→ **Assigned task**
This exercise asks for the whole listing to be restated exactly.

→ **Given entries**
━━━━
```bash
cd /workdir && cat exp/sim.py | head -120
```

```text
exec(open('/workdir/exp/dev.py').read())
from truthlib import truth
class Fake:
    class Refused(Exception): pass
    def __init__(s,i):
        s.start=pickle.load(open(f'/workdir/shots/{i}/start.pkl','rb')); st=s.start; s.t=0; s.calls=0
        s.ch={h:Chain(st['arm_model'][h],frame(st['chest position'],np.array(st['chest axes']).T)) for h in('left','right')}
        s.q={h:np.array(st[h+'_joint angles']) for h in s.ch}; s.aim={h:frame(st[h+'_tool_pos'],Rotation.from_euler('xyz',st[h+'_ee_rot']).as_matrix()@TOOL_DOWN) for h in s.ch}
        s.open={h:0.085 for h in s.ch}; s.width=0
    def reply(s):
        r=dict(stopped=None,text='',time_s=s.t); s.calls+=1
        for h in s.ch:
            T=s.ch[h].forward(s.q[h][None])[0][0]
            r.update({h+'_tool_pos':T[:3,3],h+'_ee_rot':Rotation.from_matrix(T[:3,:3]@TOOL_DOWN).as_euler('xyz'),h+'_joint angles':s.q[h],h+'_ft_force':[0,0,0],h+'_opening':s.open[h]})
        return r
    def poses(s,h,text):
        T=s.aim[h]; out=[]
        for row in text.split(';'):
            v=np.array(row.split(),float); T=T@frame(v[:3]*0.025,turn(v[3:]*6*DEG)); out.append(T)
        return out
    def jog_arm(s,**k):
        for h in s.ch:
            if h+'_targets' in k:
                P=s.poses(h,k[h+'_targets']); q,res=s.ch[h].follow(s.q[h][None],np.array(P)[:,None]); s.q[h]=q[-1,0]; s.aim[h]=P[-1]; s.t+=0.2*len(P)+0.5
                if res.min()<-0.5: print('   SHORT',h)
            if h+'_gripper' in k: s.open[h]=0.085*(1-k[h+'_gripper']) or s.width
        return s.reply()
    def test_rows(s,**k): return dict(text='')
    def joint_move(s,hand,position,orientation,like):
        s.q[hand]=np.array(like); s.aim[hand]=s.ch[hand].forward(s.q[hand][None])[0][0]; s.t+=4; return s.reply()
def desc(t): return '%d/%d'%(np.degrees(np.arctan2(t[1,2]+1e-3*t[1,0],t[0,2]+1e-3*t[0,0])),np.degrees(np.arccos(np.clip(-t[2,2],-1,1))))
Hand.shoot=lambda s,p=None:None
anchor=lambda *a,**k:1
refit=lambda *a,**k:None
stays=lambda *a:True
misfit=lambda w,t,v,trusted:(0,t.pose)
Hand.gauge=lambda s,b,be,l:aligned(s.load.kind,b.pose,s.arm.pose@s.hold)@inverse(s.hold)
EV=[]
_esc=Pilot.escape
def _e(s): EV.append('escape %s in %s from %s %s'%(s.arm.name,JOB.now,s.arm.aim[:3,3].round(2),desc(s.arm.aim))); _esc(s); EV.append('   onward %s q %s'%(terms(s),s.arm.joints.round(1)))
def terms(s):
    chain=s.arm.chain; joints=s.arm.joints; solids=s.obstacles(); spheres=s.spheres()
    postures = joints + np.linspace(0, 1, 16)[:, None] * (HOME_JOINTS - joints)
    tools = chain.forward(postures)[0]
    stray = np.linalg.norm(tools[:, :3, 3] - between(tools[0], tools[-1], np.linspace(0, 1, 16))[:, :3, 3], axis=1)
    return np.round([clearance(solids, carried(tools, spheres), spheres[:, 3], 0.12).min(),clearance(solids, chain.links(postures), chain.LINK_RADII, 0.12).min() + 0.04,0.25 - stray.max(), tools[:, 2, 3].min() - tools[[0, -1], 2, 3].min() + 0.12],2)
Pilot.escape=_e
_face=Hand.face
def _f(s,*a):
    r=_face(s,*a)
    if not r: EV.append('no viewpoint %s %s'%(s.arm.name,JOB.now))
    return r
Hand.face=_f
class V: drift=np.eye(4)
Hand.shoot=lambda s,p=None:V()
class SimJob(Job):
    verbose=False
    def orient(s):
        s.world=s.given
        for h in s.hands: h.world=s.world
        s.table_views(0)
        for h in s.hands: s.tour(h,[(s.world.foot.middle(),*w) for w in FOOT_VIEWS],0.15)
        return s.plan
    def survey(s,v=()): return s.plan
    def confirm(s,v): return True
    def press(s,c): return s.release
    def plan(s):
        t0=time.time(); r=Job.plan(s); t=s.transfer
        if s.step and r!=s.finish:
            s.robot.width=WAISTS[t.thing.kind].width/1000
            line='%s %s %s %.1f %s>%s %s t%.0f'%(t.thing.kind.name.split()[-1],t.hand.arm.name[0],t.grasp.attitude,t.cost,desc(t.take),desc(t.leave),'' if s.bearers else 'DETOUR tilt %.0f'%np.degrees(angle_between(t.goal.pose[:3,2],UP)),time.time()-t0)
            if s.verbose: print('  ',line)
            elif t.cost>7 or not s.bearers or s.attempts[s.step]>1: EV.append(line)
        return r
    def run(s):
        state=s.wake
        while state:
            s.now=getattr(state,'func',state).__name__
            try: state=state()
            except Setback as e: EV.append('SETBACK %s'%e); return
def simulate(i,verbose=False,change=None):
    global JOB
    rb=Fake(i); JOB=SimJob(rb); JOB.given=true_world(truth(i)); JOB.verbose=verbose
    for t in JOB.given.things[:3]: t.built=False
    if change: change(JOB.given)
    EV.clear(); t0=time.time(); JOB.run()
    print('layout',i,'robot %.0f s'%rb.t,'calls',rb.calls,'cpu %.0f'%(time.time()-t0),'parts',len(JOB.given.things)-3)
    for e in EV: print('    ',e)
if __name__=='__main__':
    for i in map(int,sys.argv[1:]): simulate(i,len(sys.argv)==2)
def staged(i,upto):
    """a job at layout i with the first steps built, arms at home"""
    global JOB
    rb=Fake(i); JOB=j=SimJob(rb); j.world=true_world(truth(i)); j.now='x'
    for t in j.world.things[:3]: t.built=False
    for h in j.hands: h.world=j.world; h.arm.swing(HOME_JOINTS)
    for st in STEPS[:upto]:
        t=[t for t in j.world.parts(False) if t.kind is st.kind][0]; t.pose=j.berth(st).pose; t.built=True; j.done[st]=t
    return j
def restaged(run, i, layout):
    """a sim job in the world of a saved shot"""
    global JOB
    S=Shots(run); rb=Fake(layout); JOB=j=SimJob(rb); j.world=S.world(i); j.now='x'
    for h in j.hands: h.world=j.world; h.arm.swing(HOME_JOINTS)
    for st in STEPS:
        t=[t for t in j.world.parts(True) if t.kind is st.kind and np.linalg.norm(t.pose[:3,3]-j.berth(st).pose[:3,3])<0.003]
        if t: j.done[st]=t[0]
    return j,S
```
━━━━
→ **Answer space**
```bash
cd /workdir && cat exp/sim.py | head -120
```

```text
exec(open('/workdir/exp/dev.py').read())
from truthlib import truth
class Fake:
    class Refused(Exception): pass
    def __init__(s,i):
        s.start=pickle.load(open(f'/workdir/shots/{i}/start.pkl','rb')); st=s.start; s.t=0; s.calls=0
        s.ch={h:Chain(st['arm_model'][h],frame(st['chest position'],np.array(st['chest axes']).T)) for h in('left','right')}
        s.q={h:np.array(st[h+'_joint angles']) for h in s.ch}; s.aim={h:frame(st[h+'_tool_pos'],Rotation.from_euler('xyz',st[h+'_ee_rot']).as_matrix()@TOOL_DOWN) for h in s.ch}
        s.open={h:0.085 for h in s.ch}; s.width=0
    def reply(s):
        r=dict(stopped=None,text='',time_s=s.t); s.calls+=1
        for h in s.ch:
            T=s.ch[h].forward(s.q[h][None])[0][0]
            r.update({h+'_tool_pos':T[:3,3],h+'_ee_rot':Rotation.from_matrix(T[:3,:3]@TOOL_DOWN).as_euler('xyz'),h+'_joint angles':s.q[h],h+'_ft_force':[0,0,0],h+'_opening':s.open[h]})
        return r
    def poses(s,h,text):
        T=s.aim[h]; out=[]
        for row in text.split(';'):
            v=np.array(row.split(),float); T=T@frame(v[:3]*0.025,turn(v[3:]*6*DEG)); out.append(T)
        return out
    def jog_arm(s,**k):
        for h in s.ch:
            if h+'_targets' in k:
                P=s.poses(h,k[h+'_targets']); q,res=s.ch[h].follow(s.q[h][None],np.array(P)[:,None]); s.q[h]=q[-1,0]; s.aim[h]=P[-1]; s.t+=0.2*len(P)+0.5
                if res.min()<-0.5: print('   SHORT',h)
            if h+'_gripper' in k: s.open[h]=0.085*(1-k[h+'_gripper']) or s.width
        return s.reply()
    def test_rows(s,**k): return dict(text='')
    def joint_move(s,hand,position,orientation,like):
        s.q[hand]=np.array(like); s.aim[hand]=s.ch[hand].forward(s.q[hand][None])[0][0]; s.t+=4; return s.reply()
def desc(t): return '%d/%d'%(np.degrees(np.arctan2(t[1,2]+1e-3*t[1,0],t[0,2]+1e-3*t[0,0])),np.degrees(np.arccos(np.clip(-t[2,2],-1,1))))
Hand.shoot=lambda s,p=None:None
anchor=lambda *a,**k:1
refit=lambda *a,**k:None
stays=lambda *a:True
misfit=lambda w,t,v,trusted:(0,t.pose)
Hand.gauge=lambda s,b,be,l:aligned(s.load.kind,b.pose,s.arm.pose@s.hold)@inverse(s.hold)
EV=[]
_esc=Pilot.escape
def _e(s): EV.append('escape %s in %s from %s %s'%(s.arm.name,JOB.now,s.arm.aim[:3,3].round(2),desc(s.arm.aim))); _esc(s); EV.append('   onward %s q %s'%(terms(s),s.arm.joints.round(1)))
def terms(s):
    chain=s.arm.chain; joints=s.arm.joints; solids=s.obstacles(); spheres=s.spheres()
    postures = joints + np.linspace(0, 1, 16)[:, None] * (HOME_JOINTS - joints)
    tools = chain.forward(postures)[0]
    stray = np.linalg.norm(tools[:, :3, 3] - between(tools[0], tools[-1], np.linspace(0, 1, 16))[:, :3, 3], axis=1)
    return np.round([clearance(solids, carried(tools, spheres), spheres[:, 3], 0.12).min(),clearance(solids, chain.links(postures), chain.LINK_RADII, 0.12).min() + 0.04,0.25 - stray.max(), tools[:, 2, 3].min() - tools[[0, -1], 2, 3].min() + 0.12],2)
Pilot.escape=_e
_face=Hand.face
def _f(s,*a):
    r=_face(s,*a)
    if not r: EV.append('no viewpoint %s %s'%(s.arm.name,JOB.now))
    return r
Hand.face=_f
class V: drift=np.eye(4)
Hand.shoot=lambda s,p=None:V()
class SimJob(Job):
    verbose=False
    def orient(s):
        s.world=s.given
        for h in s.hands: h.world=s.world
        s.table_views(0)
        for h in s.hands: s.tour(h,[(s.world.foot.middle(),*w) for w in FOOT_VIEWS],0.15)
        return s.plan
    def survey(s,v=()): return s.plan
    def confirm(s,v): return True
    def press(s,c): return s.release
    def plan(s):
        t0=time.time(); r=Job.plan(s); t=s.transfer
        if s.step and r!=s.finish:
            s.robot.width=WAISTS[t.thing.kind].width/1000
            line='%s %s %s %.1f %s>%s %s t%.0f'%(t.thing.kind.name.split()[-1],t.hand.arm.name[0],t.grasp.attitude,t.cost,desc(t.take),desc(t.leave),'' if s.bearers else 'DETOUR tilt %.0f'%np.degrees(angle_between(t.goal.pose[:3,2],UP)),time.time()-t0)
            if s.verbose: print('  ',line)
            elif t.cost>7 or not s.bearers or s.attempts[s.step]>1: EV.append(line)
        return r
    def run(s):
        state=s.wake
        while state:
            s.now=getattr(state,'func',state).__name__
            try: state=state()
            except Setback as e: EV.append('SETBACK %s'%e); return
def simulate(i,verbose=False,change=None):
    global JOB
    rb=Fake(i); JOB=SimJob(rb); JOB.given=true_world(truth(i)); JOB.verbose=verbose
    for t in JOB.given.things[:3]: t.built=False
    if change: change(JOB.given)
    EV.clear(); t0=time.time(); JOB.run()
    print('layout',i,'robot %.0f s'%rb.t,'calls',rb.calls,'cpu %.0f'%(time.time()-t0),'parts',len(JOB.given.things)-3)
    for e in EV: print('    ',e)
if __name__=='__main__':
    for i in map(int,sys.argv[1:]): simulate(i,len(sys.argv)==2)
def staged(i,upto):
    """a job at layout i with the first steps built, arms at home"""
    global JOB
    rb=Fake(i); JOB=j=SimJob(rb); j.world=true_world(truth(i)); j.now='x'
    for t in j.world.things[:3]: t.built=False
    for h in j.hands: h.world=j.world; h.arm.swing(HOME_JOINTS)
    for st in STEPS[:upto]:
        t=[t for t in j.world.parts(False) if t.kind is st.kind][0]; t.pose=j.berth(st).pose; t.built=True; j.done[st]=t
    return j
def restaged(run, i, layout):
    """a sim job in the world of a saved shot"""
    global JOB
    S=Shots(run); rb=Fake(layout); JOB=j=SimJob(rb); j.world=S.world(i); j.now='x'
    for h in j.hands: h.world=j.world; h.arm.swing(HOME_JOINTS)
    for st in STEPS:
        t=[t for t in j.world.parts(True) if t.kind is st.kind and np.linalg.norm(t.pose[:3,3]-j.berth(st).pose[:3,3])<0.003]
        if t: j.done[st]=t[0]
    return j,S
```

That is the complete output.